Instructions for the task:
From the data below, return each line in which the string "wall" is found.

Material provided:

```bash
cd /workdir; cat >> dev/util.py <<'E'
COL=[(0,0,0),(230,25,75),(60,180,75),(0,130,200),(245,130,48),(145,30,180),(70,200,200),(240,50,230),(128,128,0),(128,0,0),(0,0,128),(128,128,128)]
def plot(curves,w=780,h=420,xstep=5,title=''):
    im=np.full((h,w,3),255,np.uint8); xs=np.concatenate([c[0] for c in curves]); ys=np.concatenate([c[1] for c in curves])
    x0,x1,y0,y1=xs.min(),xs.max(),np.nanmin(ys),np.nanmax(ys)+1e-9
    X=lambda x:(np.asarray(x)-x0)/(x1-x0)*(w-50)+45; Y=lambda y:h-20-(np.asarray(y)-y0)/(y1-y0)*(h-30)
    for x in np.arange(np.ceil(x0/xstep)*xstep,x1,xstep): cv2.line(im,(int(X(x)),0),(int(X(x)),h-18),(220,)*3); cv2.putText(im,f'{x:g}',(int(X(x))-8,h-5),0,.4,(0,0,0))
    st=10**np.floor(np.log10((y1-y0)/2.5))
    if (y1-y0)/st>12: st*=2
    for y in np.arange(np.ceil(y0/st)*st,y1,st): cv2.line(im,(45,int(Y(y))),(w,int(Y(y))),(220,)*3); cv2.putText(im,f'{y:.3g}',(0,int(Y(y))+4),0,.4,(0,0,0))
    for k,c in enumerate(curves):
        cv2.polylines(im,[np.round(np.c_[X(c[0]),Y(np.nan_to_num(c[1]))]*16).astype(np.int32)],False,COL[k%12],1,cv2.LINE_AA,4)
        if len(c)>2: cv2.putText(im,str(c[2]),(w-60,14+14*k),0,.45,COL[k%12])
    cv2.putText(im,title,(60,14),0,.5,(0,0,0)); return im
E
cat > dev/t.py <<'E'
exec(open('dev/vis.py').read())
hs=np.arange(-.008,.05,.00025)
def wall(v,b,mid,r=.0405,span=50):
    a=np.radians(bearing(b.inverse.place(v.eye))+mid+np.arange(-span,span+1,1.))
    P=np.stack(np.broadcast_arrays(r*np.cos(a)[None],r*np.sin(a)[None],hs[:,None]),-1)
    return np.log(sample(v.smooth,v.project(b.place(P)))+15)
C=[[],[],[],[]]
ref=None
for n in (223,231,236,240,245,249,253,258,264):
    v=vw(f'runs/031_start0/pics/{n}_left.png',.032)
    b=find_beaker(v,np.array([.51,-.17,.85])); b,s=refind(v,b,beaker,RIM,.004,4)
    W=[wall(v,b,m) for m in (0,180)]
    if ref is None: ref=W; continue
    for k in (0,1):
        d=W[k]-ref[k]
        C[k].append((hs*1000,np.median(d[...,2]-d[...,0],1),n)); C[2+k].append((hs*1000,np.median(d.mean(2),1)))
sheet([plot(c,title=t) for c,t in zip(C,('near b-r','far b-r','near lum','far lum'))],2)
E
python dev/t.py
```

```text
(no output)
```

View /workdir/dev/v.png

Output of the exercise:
def wall(v,b,mid,r=.0405,span=50):
    W=[wall(v,b,m) for m in (0,180)]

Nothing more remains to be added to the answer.